ECO-95 payments would also have been triggered in 2020, with the Knox county yield being 8% below the guarantee.  Both ECO-95 and ECO-90 payments were both triggered in 2021, with actual Knox county yield being 12% below the guarantee.

Discussion

While they provide additional coverage, use of the supplemental insurance programs can also substantially increase a farmer’s total premium cost. Additional premiums can exceed $30 per acre if the farmer adds both SCO and ECO-95 to their individual insurance. Farmers adding SCO and ECO-95 to underlying enterprise unit RP coverage at 80% or 85% coverage levels can easily see their total premium costs more than double. While the premium increase can be partially offset by further reducing the coverage level of the underlying individual plan, the farmer is then trading farm-level coverage for county-level coverage which is inferior from a risk management perspective.

Since 2015, the SCO and ECO programs have triggered payments across Illinois counties less frequently than expectations based on a longer historical timeframe. Variation in county yields across counties has been the main factor in determining whether SCO and ECO payments have been triggered.
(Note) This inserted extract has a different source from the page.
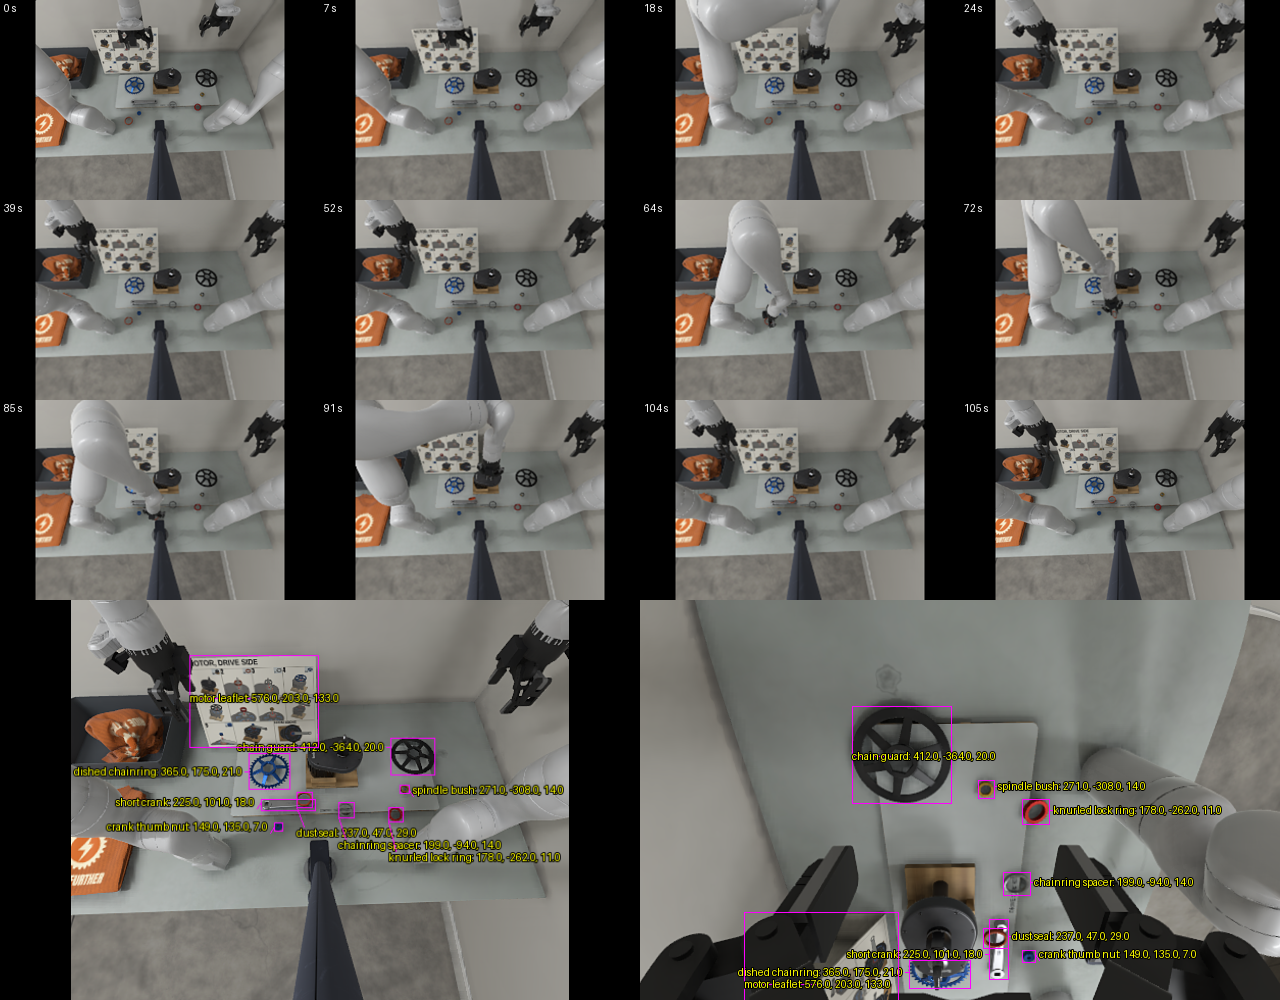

While the 8-year period from 2015 to 2022 is too short to conclude that SCO and ECO will not perform as expected moving forward, it does call into question use of the programs.

Recent experience can impact farmers’ purchase decisions for crop insurance, so it will be interesting to see how participation in and use of the SCO and ECO products over the next few years compares in counties where payments have or have not been triggered.